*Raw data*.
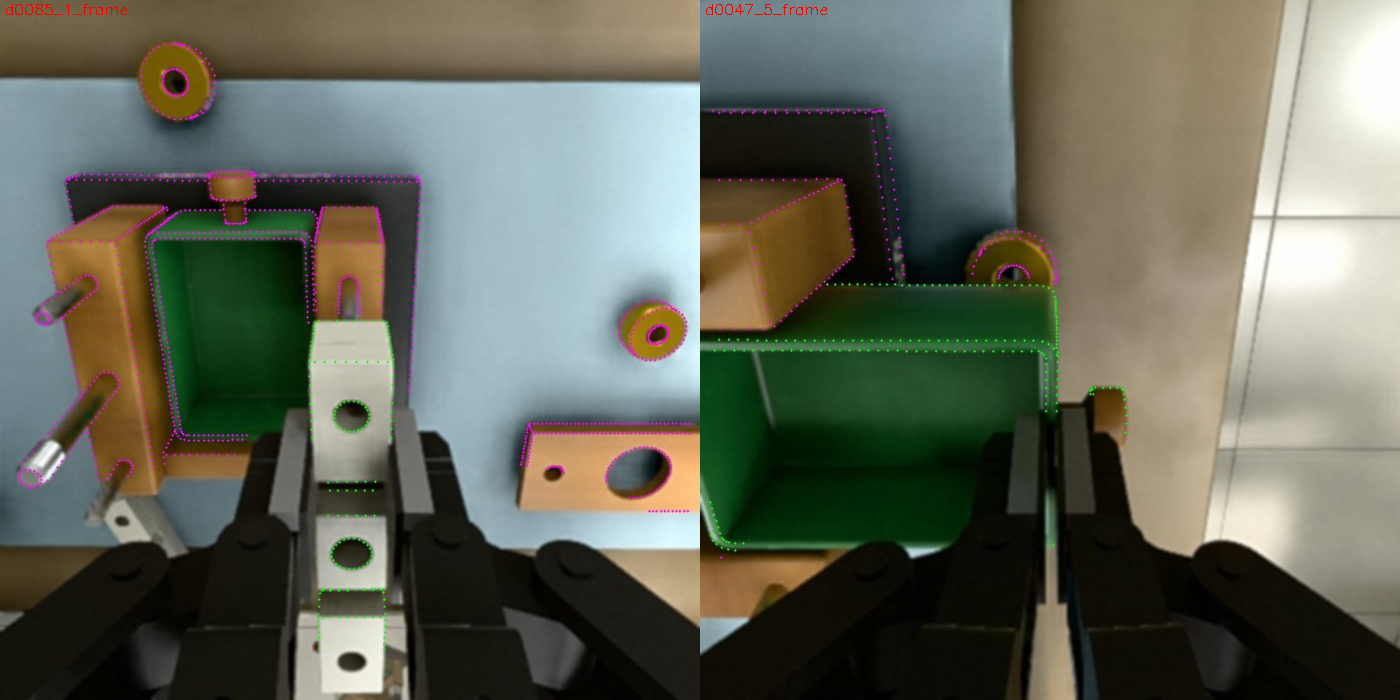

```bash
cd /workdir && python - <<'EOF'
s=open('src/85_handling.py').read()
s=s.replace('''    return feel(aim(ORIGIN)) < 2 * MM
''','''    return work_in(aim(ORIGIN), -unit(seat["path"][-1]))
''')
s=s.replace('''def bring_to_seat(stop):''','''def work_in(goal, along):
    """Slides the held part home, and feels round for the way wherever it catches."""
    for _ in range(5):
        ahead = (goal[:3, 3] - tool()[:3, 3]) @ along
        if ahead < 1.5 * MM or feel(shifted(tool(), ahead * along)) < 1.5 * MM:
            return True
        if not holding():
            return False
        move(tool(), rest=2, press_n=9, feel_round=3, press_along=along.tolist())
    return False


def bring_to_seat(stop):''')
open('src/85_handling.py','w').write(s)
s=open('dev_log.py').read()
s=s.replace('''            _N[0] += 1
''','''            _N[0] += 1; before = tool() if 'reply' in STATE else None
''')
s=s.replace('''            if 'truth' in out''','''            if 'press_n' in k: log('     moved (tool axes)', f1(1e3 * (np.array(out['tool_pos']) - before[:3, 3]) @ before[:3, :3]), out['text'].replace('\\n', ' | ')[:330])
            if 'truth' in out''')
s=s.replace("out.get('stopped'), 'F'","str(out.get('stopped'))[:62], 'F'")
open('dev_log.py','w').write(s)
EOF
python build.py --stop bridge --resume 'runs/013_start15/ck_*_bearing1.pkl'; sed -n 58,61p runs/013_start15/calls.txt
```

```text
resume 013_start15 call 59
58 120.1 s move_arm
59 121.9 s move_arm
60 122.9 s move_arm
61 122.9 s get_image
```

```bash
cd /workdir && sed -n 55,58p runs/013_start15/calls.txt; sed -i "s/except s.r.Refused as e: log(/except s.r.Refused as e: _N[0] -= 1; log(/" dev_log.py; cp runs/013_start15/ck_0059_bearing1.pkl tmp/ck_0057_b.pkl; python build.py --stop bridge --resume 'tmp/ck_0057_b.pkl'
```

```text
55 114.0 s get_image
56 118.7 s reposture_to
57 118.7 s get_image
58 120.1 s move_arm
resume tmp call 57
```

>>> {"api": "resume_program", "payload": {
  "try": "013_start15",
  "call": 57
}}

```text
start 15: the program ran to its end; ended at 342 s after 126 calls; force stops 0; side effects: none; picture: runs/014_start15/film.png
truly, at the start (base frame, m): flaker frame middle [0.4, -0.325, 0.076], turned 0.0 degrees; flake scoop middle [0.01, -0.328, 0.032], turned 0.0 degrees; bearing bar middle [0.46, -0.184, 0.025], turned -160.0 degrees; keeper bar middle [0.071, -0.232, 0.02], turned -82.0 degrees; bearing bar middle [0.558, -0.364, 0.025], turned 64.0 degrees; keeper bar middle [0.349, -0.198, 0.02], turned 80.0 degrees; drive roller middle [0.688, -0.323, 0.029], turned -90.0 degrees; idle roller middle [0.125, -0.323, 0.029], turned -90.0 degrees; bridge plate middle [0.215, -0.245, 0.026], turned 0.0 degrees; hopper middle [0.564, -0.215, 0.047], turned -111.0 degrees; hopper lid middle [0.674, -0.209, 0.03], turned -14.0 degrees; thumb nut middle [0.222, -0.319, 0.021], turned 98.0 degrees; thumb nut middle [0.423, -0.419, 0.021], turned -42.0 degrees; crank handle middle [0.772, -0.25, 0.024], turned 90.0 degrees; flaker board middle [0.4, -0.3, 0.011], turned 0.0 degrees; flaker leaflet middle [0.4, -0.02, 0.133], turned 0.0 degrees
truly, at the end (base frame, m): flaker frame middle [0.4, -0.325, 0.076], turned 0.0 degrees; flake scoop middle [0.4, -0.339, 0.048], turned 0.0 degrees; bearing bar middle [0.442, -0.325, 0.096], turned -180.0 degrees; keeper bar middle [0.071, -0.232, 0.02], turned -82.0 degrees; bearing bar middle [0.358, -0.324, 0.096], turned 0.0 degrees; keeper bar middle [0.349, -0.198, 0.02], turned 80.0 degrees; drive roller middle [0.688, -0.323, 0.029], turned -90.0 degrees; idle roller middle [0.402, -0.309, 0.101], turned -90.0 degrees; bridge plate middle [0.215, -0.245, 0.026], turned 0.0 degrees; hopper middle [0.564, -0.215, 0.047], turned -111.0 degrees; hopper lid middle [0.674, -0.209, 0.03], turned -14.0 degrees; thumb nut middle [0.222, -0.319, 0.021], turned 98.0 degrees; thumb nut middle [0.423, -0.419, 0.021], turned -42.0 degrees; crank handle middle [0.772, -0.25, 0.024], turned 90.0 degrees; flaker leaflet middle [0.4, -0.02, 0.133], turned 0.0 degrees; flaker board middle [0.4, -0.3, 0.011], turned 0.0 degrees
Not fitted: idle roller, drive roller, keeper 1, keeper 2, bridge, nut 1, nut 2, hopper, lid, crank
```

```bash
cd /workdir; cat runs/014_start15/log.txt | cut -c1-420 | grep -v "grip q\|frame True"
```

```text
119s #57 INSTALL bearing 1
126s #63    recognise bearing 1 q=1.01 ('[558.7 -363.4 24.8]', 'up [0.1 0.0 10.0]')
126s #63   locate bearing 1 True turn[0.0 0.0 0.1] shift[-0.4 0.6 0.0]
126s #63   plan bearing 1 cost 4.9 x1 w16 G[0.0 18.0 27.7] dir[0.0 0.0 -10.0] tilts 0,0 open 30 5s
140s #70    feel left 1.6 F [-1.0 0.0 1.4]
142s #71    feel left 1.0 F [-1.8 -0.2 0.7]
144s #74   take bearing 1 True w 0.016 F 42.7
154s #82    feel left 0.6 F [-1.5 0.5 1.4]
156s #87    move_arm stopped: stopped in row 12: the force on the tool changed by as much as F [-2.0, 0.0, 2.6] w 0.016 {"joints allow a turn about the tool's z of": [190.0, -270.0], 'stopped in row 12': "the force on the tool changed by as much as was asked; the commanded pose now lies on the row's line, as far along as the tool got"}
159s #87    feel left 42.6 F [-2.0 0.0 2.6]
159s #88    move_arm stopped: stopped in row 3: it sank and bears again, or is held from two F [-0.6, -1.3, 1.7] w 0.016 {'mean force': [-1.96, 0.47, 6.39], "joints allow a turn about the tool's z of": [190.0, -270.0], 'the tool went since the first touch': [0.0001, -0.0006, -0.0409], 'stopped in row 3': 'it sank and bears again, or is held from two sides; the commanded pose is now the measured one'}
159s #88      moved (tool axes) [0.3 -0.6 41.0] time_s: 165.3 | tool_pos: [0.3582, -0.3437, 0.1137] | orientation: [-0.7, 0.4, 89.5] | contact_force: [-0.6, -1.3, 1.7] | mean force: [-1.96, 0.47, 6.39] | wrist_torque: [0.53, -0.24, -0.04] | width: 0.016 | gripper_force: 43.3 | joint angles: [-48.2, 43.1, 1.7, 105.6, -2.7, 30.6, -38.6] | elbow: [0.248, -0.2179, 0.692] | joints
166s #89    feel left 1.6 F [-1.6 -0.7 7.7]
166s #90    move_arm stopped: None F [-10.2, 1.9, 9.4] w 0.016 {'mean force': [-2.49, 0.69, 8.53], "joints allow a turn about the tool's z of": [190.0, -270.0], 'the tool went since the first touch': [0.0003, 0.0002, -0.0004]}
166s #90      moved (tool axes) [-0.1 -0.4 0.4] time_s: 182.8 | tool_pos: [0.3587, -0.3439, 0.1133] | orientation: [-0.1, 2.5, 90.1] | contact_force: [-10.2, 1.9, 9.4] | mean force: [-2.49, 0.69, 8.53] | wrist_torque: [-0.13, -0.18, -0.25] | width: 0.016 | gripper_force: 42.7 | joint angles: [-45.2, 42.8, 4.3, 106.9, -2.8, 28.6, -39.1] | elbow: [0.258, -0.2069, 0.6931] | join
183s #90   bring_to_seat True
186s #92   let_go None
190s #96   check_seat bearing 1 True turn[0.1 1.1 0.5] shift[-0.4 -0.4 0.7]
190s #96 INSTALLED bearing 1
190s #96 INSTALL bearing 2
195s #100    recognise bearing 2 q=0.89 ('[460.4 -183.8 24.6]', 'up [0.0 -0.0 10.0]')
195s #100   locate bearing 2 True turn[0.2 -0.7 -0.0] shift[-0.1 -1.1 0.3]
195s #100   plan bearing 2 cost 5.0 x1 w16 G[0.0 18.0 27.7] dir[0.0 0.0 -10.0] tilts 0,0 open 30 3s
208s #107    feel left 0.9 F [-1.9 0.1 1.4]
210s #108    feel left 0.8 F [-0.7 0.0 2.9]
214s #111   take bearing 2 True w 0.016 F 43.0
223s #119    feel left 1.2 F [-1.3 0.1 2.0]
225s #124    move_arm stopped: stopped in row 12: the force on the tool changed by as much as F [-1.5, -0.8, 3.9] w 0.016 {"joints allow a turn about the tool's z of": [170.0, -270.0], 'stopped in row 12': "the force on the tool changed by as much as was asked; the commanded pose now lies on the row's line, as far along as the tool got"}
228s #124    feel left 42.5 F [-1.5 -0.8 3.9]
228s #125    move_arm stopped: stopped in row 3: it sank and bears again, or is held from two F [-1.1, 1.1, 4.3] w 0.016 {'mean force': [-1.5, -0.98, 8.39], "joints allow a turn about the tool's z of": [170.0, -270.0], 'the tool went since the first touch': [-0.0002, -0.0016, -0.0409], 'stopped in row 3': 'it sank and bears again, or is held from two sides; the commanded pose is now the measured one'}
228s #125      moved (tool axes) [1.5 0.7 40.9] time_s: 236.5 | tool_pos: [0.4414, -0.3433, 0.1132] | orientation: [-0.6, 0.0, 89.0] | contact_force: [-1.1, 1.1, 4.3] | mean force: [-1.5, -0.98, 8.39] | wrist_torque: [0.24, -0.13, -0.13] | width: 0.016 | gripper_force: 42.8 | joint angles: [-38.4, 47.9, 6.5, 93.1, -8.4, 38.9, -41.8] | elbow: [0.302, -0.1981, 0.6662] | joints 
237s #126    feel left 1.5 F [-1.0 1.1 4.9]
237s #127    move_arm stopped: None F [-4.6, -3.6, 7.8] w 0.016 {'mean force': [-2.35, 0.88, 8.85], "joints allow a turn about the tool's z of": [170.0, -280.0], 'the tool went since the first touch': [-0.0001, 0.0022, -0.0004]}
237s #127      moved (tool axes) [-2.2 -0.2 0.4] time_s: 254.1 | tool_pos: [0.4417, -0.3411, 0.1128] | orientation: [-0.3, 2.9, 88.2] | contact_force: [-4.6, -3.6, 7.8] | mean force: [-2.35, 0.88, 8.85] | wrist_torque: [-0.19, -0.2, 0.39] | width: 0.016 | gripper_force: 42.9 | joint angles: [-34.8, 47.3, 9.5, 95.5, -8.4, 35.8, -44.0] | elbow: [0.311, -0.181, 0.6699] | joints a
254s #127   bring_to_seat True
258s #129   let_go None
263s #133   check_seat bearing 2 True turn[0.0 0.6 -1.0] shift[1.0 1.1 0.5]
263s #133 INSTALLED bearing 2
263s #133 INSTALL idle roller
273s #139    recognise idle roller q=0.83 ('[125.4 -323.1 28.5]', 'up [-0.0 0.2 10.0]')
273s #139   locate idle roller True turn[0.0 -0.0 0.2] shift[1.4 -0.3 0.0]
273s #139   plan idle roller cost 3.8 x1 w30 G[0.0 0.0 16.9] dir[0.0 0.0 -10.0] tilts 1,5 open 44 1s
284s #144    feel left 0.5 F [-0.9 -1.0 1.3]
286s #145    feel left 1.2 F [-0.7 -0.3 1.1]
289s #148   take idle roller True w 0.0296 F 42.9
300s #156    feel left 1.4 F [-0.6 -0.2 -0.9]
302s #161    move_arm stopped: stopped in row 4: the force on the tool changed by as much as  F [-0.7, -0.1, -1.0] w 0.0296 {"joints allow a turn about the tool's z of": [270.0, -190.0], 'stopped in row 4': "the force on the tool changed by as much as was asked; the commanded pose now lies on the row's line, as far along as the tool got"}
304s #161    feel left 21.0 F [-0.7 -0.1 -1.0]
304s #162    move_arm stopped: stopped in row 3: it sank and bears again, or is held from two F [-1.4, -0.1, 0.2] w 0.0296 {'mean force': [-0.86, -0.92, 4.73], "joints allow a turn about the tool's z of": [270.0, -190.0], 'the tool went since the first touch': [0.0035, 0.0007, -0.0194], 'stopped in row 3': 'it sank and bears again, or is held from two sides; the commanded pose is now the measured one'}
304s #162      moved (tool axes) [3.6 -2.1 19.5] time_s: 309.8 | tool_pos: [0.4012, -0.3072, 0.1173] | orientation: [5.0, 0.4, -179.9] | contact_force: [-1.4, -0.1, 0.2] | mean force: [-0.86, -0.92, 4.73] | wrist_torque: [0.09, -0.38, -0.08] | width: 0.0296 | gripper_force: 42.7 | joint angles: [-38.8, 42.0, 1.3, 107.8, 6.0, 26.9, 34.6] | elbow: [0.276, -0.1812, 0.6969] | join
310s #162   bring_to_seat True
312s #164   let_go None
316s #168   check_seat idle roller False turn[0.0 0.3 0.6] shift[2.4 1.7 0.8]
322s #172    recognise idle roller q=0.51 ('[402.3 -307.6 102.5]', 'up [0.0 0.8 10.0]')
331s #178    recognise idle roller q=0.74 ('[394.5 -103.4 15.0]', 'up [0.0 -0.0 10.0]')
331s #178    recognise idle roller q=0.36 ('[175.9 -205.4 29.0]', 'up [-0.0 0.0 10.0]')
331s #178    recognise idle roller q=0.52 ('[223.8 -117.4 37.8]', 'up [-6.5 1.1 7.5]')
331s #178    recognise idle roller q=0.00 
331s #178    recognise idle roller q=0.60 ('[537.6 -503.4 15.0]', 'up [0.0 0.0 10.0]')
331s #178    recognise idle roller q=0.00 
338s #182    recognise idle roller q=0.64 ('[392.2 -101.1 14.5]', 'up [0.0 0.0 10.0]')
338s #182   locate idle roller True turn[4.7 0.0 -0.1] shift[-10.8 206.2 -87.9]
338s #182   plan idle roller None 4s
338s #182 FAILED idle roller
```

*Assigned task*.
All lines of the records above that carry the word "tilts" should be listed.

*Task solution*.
126s #63   plan bearing 1 cost 4.9 x1 w16 G[0.0 18.0 27.7] dir[0.0 0.0 -10.0] tilts 0,0 open 30 5s
195s #100   plan bearing 2 cost 5.0 x1 w16 G[0.0 18.0 27.7] dir[0.0 0.0 -10.0] tilts 0,0 open 30 3s
273s #139   plan idle roller cost 3.8 x1 w30 G[0.0 0.0 16.9] dir[0.0 0.0 -10.0] tilts 1,5 open 44 1s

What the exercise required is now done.